By Patty Edwards Shaver
Christmas is a time to focus on Jesus’ birth. It is a time for hope, peace, joy and love. Recently, however, I remembered Christmases past tainted by Christian nationalism.
For years, my extended family gathered and celebrated on Christmas Eve. I would leave work early, pick up my daughter and dash off to the 5 p.m. service at the church my great-great grandfather helped build after immigrating from Sweden in 1892. From there, we would go to the Christmas Eve celebration for Swedish meatballs, eggnog, gifts and cheer. 
Shortly after Tom (not his real name) arrived, the mood shifted as he warned that this would be our last Christmas because the world as we knew it would end soon. 

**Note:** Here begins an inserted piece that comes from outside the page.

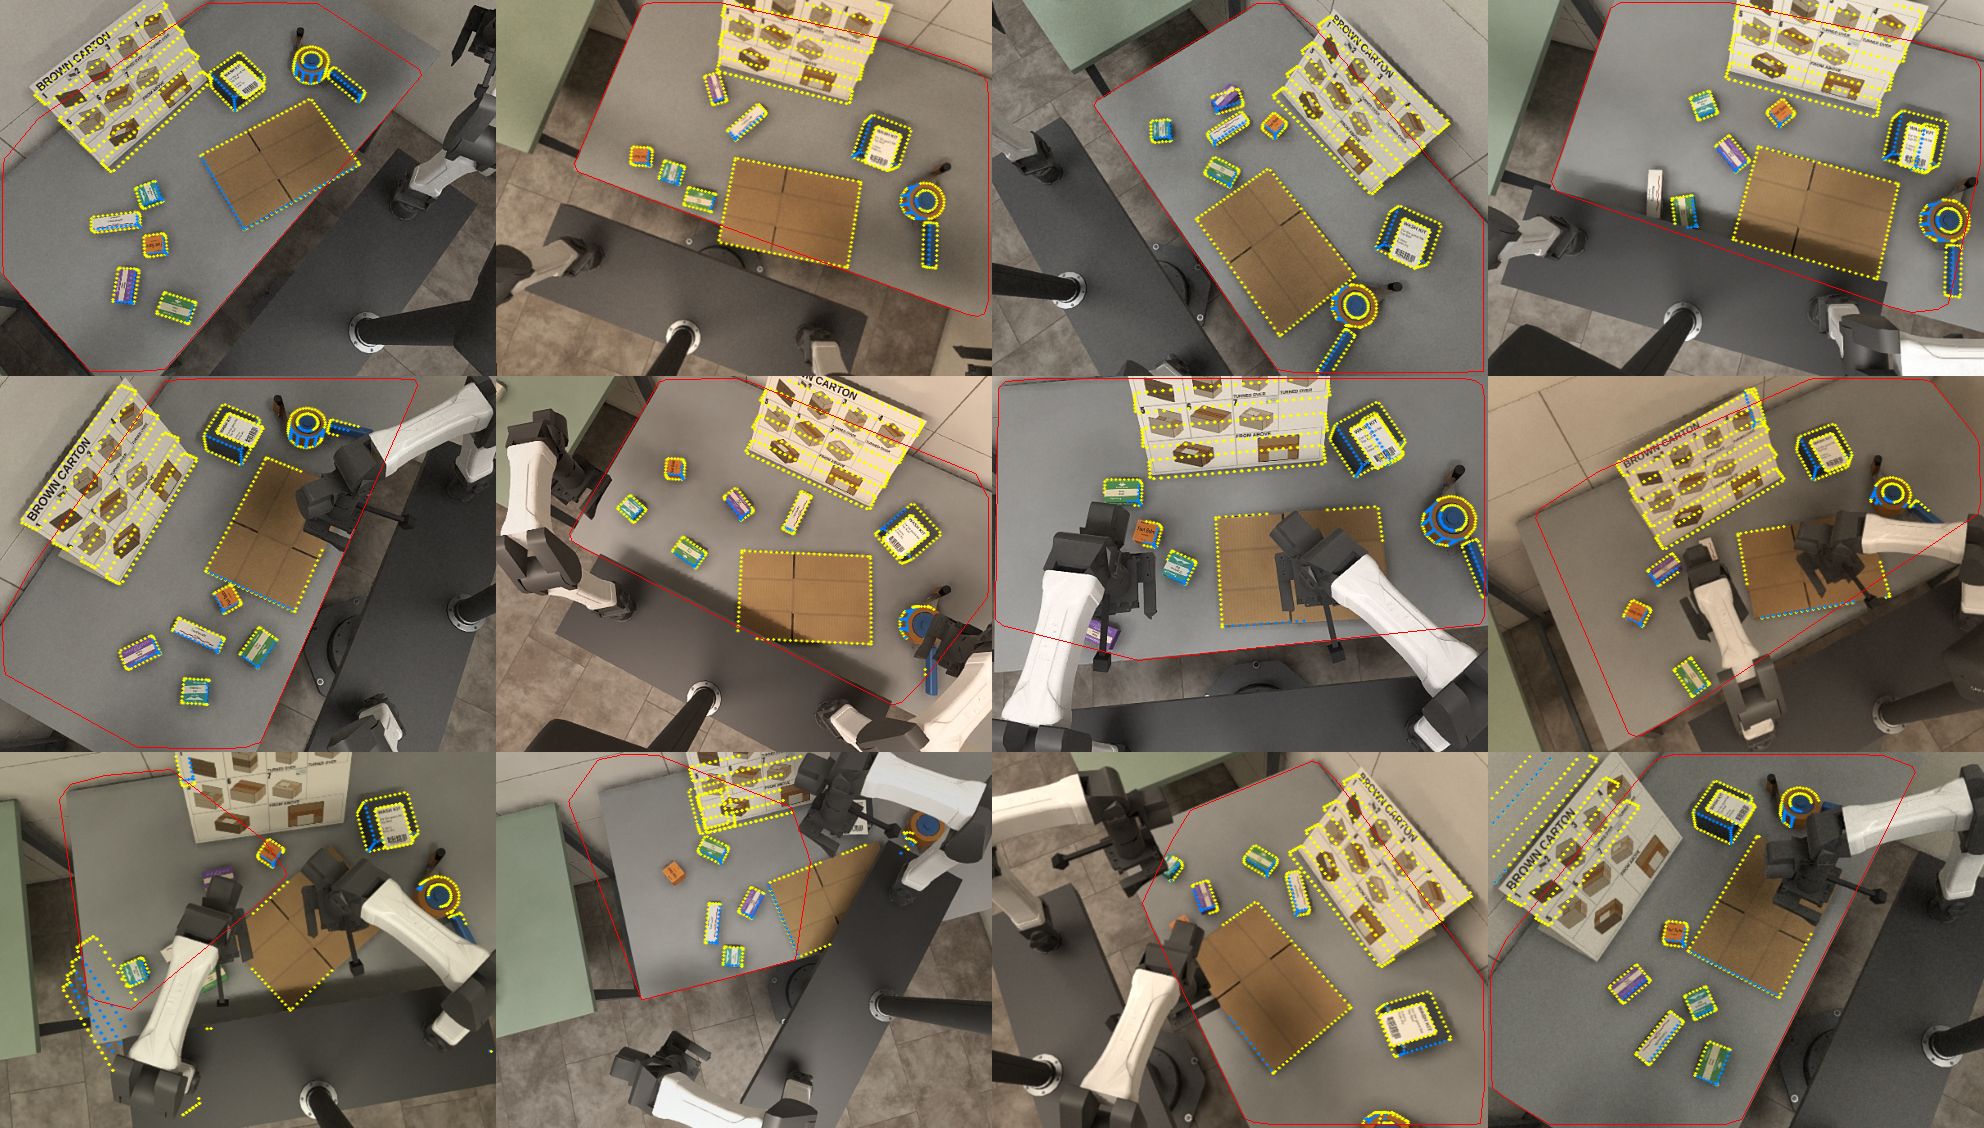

We heard the same warnings about the New World Order and other conspiracy theories on countless Christmas Eve gatherings. It sucked the merriment from the occasion and took the focus away from “the reason for the season.”
Soon after Tom retired, he started listening to short-wave radio broadcasts and became consumed with Christian nationalism. “Our country was founded on Christianity,” he said. Ironically, he would not go to church because “organized religion was corrupt,” as were the government and the media. 
Tom constantly warned that the government was going to come after our guns. He made hidden compartments in his house where he hid them.
Guns, according to Tom, would be necessary for the takeover of the government by self-made militias and to protect ourselves in the aftermath of an economic collapse, food shortages and the loss of work. It would be necessary to become survivalists and hide in bunkers with food, water and stockpiles of supplies. 
Since paper money would no longer have value, we would need to invest in gold and silver. A bartering system to trade for necessities would also be necessary. 
After Tom died shortly before Christmas one year, family members discovered a bunker in the backyard that had partially collapsed. Metal tubes were filled with rotten, wet rice buried in the ground.
Some may think Tom was crazy, but he was highly intelligent, humble and a loving family member. 
Like Tom, many self-professed Christians, including well-known pastors and politicians, have become indoctrinated by Christian nationalism. 
Now we are closer to what the Christian nationalists have been warning for years—an end to the world as we knew it—as they demonstrated during the January 6 insurrection. 
Christian nationalism is nothing more than a political movement that uses Christianity as a façade to further its agenda. It distorts the truth, rewrites history and misleads others by spreading conspiracy theories to instill fear, unrest, hatred and despair. 
Christian nationalism does not portray the God of hope, peace, joy and love we celebrate during Christmas. 
However, Christian nationalists have proclaimed that God has sent an unbeliever, a man with narcissistic traits, to restore this country to a Christian nation and make it great again. According to the Christian faith, God has already sent us a savior named Jesus. It is his example we should follow.